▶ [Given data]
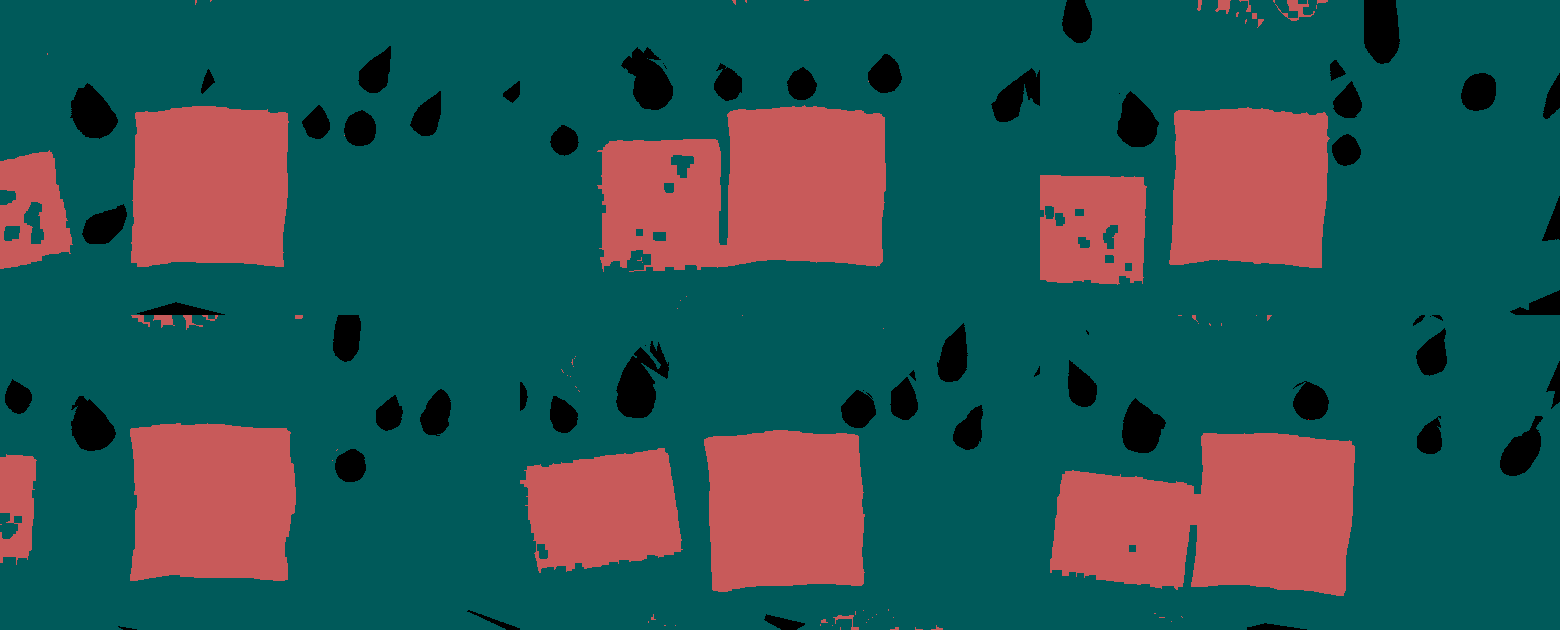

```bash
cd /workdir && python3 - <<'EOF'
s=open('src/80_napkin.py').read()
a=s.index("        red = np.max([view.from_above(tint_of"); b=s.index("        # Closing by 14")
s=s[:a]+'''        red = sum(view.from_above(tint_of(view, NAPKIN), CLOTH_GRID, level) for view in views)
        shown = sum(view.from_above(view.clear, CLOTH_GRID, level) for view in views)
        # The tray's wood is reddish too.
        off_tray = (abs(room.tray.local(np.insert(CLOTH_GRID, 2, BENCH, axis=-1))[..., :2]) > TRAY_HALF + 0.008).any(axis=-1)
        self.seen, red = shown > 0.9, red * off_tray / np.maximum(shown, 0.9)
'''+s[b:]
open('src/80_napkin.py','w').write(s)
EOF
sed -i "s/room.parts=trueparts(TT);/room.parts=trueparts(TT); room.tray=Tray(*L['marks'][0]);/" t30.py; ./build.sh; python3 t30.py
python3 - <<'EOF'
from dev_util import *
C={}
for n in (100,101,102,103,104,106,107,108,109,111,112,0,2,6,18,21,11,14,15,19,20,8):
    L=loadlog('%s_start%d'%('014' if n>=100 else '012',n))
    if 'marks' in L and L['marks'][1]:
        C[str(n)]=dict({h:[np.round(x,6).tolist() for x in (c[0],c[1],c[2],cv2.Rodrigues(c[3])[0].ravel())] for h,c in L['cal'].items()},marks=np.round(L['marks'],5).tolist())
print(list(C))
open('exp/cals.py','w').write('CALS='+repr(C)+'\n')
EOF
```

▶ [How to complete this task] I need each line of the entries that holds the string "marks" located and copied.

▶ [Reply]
sed -i "s/room.parts=trueparts(TT);/room.parts=trueparts(TT); room.tray=Tray(*L['marks'][0]);/" t30.py; ./build.sh; python3 t30.py
    if 'marks' in L and L['marks'][1]:
        C[str(n)]=dict({h:[np.round(x,6).tolist() for x in (c[0],c[1],c[2],cv2.Rodrigues(c[3])[0].ravel())] for h,c in L['cal'].items()},marks=np.round(L['marks'],5).tolist())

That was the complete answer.